The distinction can be critical because public officials are free to block specific individuals from commenting on or even viewing social media posts that are purely private, but courts have ruled that such actions taken on official posts or accounts run afoul of the First Amendment.
In a 15-page opinion, Justice Amy Coney Barrett offered a fairly narrow definition of official posts, seeking to avoid the complications that could arise if millions of government employees found their social media accounts subject to strict limits that don’t apply to most users.
Barrett, the youngest sitting justice, said courts can step in only where an official has authority to speak for the government in the subjects they are posting about and where the official invokes that authority.

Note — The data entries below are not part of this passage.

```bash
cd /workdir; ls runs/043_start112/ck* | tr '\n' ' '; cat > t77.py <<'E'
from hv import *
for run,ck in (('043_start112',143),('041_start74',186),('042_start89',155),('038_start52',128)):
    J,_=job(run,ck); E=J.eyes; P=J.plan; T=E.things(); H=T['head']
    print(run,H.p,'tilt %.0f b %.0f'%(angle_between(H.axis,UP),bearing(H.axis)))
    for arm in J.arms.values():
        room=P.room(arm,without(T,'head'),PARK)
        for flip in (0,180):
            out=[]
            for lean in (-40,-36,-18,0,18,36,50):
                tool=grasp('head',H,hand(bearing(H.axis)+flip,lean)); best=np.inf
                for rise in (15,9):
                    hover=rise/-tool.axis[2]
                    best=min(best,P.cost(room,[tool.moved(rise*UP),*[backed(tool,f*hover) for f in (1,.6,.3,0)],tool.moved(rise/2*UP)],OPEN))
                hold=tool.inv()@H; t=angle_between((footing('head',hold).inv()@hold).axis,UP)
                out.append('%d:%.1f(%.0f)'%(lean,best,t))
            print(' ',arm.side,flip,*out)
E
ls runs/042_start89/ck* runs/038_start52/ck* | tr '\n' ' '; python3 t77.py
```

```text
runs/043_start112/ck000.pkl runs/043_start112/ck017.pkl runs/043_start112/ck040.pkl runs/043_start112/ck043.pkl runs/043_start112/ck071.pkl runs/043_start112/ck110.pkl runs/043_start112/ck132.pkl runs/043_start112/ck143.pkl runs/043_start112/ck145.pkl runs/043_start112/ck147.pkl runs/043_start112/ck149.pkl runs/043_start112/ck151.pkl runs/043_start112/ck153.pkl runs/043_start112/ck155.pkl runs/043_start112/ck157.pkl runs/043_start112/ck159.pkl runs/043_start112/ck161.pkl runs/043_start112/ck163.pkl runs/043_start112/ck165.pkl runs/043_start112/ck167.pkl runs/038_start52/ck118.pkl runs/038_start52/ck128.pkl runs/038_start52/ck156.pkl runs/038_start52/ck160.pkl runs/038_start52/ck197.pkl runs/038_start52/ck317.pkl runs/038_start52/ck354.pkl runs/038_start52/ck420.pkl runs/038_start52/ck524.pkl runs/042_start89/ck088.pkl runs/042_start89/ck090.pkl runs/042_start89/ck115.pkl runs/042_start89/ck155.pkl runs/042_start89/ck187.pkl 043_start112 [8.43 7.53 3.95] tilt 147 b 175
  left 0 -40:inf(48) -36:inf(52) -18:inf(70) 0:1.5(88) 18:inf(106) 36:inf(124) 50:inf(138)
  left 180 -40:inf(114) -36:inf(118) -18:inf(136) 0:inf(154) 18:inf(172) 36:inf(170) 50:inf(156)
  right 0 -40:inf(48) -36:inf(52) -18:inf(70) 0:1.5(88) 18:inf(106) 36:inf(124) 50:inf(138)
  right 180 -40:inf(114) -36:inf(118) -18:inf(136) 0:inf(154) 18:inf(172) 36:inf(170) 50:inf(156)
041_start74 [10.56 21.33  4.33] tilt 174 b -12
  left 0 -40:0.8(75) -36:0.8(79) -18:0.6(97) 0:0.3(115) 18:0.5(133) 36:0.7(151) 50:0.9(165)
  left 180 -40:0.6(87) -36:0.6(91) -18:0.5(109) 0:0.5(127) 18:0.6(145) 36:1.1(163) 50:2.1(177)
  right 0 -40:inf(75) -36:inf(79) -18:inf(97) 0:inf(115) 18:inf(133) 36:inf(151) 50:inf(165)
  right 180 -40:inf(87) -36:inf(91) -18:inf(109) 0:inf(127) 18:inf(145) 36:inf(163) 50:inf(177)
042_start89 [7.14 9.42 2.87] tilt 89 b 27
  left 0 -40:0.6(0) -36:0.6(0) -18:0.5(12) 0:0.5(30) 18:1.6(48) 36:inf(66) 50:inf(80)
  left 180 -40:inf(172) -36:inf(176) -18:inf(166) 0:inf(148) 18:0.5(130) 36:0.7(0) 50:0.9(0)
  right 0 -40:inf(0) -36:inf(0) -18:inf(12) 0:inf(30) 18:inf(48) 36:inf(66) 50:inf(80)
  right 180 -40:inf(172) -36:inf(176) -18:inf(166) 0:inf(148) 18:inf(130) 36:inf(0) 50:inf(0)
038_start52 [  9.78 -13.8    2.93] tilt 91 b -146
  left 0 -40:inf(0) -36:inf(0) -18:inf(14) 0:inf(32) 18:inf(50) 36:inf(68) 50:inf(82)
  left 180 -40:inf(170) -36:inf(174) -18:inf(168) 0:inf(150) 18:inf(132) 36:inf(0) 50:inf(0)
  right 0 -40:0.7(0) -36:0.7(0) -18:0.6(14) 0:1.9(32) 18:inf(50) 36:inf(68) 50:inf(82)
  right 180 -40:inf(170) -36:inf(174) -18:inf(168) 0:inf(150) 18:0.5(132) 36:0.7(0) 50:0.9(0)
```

Posts on social media pages or accounts that officials explicitly announce are personal are “entitled to a heavy (though not irrebuttable) presumption that all of the posts” there are personal, wrote Barrett, an appointee of President Donald Trump.
However, Barrett also issued a warning. “An official cannot insulate government business from scrutiny by conducting it on a personal page,” she wrote. When officials use a nominally personal account or page to solicit official comments on a regulation or as the sole means of accessing government information, like a livestream of a city council meeting, those posts would be deemed official, she added.
During oral argument on the issue in October, some justices appeared concerned that defining too much speech as official could be highly disruptive. One concern was that any time a public official met constituents, even at the official’s home, other residents could demand access.